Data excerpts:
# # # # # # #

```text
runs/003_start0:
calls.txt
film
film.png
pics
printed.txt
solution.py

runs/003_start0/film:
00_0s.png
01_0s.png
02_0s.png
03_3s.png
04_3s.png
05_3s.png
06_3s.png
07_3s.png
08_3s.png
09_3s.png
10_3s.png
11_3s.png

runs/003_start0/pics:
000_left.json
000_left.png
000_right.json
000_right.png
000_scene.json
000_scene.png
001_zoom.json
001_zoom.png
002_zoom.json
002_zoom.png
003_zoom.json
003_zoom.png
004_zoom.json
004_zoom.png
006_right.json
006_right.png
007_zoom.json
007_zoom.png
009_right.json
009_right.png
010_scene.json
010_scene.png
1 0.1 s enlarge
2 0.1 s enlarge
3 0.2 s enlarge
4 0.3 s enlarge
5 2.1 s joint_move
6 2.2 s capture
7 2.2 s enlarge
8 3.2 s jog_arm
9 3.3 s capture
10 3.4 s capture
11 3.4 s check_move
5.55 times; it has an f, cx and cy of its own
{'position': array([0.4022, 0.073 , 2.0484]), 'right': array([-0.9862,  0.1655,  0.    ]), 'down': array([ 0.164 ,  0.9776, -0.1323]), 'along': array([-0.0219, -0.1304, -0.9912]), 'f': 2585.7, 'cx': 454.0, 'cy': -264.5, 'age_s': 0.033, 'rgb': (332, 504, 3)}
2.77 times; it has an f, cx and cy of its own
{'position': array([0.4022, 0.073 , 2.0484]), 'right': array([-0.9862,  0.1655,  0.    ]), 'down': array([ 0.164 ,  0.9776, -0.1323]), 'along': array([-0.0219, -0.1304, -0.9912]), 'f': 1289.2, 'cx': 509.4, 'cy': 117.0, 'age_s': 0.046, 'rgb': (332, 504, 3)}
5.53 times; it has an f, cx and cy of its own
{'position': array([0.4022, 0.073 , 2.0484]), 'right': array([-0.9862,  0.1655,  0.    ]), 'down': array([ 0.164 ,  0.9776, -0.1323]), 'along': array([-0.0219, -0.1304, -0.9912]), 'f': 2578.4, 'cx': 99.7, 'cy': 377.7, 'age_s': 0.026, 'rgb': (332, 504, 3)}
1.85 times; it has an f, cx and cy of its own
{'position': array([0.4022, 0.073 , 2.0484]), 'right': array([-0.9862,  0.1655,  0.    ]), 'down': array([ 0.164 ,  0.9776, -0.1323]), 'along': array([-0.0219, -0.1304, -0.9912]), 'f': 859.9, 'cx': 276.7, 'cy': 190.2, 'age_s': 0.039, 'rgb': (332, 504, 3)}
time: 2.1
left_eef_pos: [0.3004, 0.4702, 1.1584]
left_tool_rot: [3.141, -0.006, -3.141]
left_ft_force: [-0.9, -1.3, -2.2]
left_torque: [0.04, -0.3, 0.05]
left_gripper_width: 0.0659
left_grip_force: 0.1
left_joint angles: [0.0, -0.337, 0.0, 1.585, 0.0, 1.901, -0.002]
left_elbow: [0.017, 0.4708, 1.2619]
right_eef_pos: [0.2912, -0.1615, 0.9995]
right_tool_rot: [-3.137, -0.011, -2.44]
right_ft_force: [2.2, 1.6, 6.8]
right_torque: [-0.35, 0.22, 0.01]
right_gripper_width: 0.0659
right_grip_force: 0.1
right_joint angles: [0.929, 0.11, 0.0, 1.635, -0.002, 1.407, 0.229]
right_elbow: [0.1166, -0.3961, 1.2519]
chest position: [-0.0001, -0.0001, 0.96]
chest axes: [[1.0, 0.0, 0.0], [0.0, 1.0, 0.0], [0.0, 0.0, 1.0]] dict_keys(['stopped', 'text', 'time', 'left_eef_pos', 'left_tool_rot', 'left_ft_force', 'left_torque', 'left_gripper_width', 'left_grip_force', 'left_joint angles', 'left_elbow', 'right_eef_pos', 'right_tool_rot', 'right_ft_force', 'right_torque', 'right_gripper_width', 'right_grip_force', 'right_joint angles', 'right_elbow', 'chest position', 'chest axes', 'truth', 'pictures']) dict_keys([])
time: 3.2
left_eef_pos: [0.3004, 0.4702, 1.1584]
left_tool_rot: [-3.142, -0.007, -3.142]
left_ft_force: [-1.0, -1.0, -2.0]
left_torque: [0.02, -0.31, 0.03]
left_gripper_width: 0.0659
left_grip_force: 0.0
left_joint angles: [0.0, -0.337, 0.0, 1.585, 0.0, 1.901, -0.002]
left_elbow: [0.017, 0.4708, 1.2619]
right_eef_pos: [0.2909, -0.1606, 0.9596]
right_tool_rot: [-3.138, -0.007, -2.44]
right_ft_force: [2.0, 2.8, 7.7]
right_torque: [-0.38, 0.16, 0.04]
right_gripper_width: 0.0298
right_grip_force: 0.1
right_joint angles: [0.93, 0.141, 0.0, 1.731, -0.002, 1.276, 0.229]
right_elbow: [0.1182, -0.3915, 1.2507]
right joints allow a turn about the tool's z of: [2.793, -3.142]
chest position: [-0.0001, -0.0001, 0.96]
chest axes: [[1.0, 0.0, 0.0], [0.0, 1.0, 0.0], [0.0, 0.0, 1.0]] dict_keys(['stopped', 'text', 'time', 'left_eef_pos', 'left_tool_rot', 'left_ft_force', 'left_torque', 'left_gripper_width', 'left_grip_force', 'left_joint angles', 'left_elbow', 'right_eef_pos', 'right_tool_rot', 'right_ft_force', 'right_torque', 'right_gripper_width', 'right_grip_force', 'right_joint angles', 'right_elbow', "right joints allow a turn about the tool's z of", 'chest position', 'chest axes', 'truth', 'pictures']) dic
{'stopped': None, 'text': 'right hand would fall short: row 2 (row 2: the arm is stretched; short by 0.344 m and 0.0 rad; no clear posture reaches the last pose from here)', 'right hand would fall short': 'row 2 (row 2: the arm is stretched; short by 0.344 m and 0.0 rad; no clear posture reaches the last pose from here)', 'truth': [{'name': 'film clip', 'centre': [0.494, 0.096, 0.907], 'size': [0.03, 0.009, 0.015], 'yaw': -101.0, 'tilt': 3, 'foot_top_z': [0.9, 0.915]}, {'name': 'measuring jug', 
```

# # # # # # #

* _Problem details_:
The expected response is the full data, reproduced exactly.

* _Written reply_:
```text
runs/003_start0:
calls.txt
film
film.png
pics
printed.txt
solution.py

runs/003_start0/film:
00_0s.png
01_0s.png
02_0s.png
03_3s.png
04_3s.png
05_3s.png
06_3s.png
07_3s.png
08_3s.png
09_3s.png
10_3s.png
11_3s.png

runs/003_start0/pics:
000_left.json
000_left.png
000_right.json
000_right.png
000_scene.json
000_scene.png
001_zoom.json
001_zoom.png
002_zoom.json
002_zoom.png
003_zoom.json
003_zoom.png
004_zoom.json
004_zoom.png
006_right.json
006_right.png
007_zoom.json
007_zoom.png
009_right.json
009_right.png
010_scene.json
010_scene.png
1 0.1 s enlarge
2 0.1 s enlarge
3 0.2 s enlarge
4 0.3 s enlarge
5 2.1 s joint_move
6 2.2 s capture
7 2.2 s enlarge
8 3.2 s jog_arm
9 3.3 s capture
10 3.4 s capture
11 3.4 s check_move
5.55 times; it has an f, cx and cy of its own
{'position': array([0.4022, 0.073 , 2.0484]), 'right': array([-0.9862,  0.1655,  0.    ]), 'down': array([ 0.164 ,  0.9776, -0.1323]), 'along': array([-0.0219, -0.1304, -0.9912]), 'f': 2585.7, 'cx': 454.0, 'cy': -264.5, 'age_s': 0.033, 'rgb': (332, 504, 3)}
2.77 times; it has an f, cx and cy of its own
{'position': array([0.4022, 0.073 , 2.0484]), 'right': array([-0.9862,  0.1655,  0.    ]), 'down': array([ 0.164 ,  0.9776, -0.1323]), 'along': array([-0.0219, -0.1304, -0.9912]), 'f': 1289.2, 'cx': 509.4, 'cy': 117.0, 'age_s': 0.046, 'rgb': (332, 504, 3)}
5.53 times; it has an f, cx and cy of its own
{'position': array([0.4022, 0.073 , 2.0484]), 'right': array([-0.9862,  0.1655,  0.    ]), 'down': array([ 0.164 ,  0.9776, -0.1323]), 'along': array([-0.0219, -0.1304, -0.9912]), 'f': 2578.4, 'cx': 99.7, 'cy': 377.7, 'age_s': 0.026, 'rgb': (332, 504, 3)}
1.85 times; it has an f, cx and cy of its own
{'position': array([0.4022, 0.073 , 2.0484]), 'right': array([-0.9862,  0.1655,  0.    ]), 'down': array([ 0.164 ,  0.9776, -0.1323]), 'along': array([-0.0219, -0.1304, -0.9912]), 'f': 859.9, 'cx': 276.7, 'cy': 190.2, 'age_s': 0.039, 'rgb': (332, 504, 3)}
time: 2.1
left_eef_pos: [0.3004, 0.4702, 1.1584]
left_tool_rot: [3.141, -0.006, -3.141]
left_ft_force: [-0.9, -1.3, -2.2]
left_torque: [0.04, -0.3, 0.05]
left_gripper_width: 0.0659
left_grip_force: 0.1
left_joint angles: [0.0, -0.337, 0.0, 1.585, 0.0, 1.901, -0.002]
left_elbow: [0.017, 0.4708, 1.2619]
right_eef_pos: [0.2912, -0.1615, 0.9995]
right_tool_rot: [-3.137, -0.011, -2.44]
right_ft_force: [2.2, 1.6, 6.8]
right_torque: [-0.35, 0.22, 0.01]
right_gripper_width: 0.0659
right_grip_force: 0.1
right_joint angles: [0.929, 0.11, 0.0, 1.635, -0.002, 1.407, 0.229]
right_elbow: [0.1166, -0.3961, 1.2519]
chest position: [-0.0001, -0.0001, 0.96]
chest axes: [[1.0, 0.0, 0.0], [0.0, 1.0, 0.0], [0.0, 0.0, 1.0]] dict_keys(['stopped', 'text', 'time', 'left_eef_pos', 'left_tool_rot', 'left_ft_force', 'left_torque', 'left_gripper_width', 'left_grip_force', 'left_joint angles', 'left_elbow', 'right_eef_pos', 'right_tool_rot', 'right_ft_force', 'right_torque', 'right_gripper_width', 'right_grip_force', 'right_joint angles', 'right_elbow', 'chest position', 'chest axes', 'truth', 'pictures']) dict_keys([])
time: 3.2
left_eef_pos: [0.3004, 0.4702, 1.1584]
left_tool_rot: [-3.142, -0.007, -3.142]
left_ft_force: [-1.0, -1.0, -2.0]
left_torque: [0.02, -0.31, 0.03]
left_gripper_width: 0.0659
left_grip_force: 0.0
left_joint angles: [0.0, -0.337, 0.0, 1.585, 0.0, 1.901, -0.002]
left_elbow: [0.017, 0.4708, 1.2619]
right_eef_pos: [0.2909, -0.1606, 0.9596]
right_tool_rot: [-3.138, -0.007, -2.44]
right_ft_force: [2.0, 2.8, 7.7]
right_torque: [-0.38, 0.16, 0.04]
right_gripper_width: 0.0298
right_grip_force: 0.1
right_joint angles: [0.93, 0.141, 0.0, 1.731, -0.002, 1.276, 0.229]
right_elbow: [0.1182, -0.3915, 1.2507]
right joints allow a turn about the tool's z of: [2.793, -3.142]
chest position: [-0.0001, -0.0001, 0.96]
chest axes: [[1.0, 0.0, 0.0], [0.0, 1.0, 0.0], [0.0, 0.0, 1.0]] dict_keys(['stopped', 'text', 'time', 'left_eef_pos', 'left_tool_rot', 'left_ft_force', 'left_torque', 'left_gripper_width', 'left_grip_force', 'left_joint angles', 'left_elbow', 'right_eef_pos', 'right_tool_rot', 'right_ft_force', 'right_torque', 'right_gripper_width', 'right_grip_force', 'right_joint angles', 'right_elbow', "right joints allow a turn about the tool's z of", 'chest position', 'chest axes', 'truth', 'pictures']) dic
{'stopped': None, 'text': 'right hand would fall short: row 2 (row 2: the arm is stretched; short by 0.344 m and 0.0 rad; no clear posture reaches the last pose from here)', 'right hand would fall short': 'row 2 (row 2: the arm is stretched; short by 0.344 m and 0.0 rad; no clear posture reaches the last pose from here)', 'truth': [{'name': 'film clip', 'centre': [0.494, 0.096, 0.907], 'size': [0.03, 0.009, 0.015], 'yaw': -101.0, 'tilt': 3, 'foot_top_z': [0.9, 0.915]}, {'name': 'measuring jug', 
```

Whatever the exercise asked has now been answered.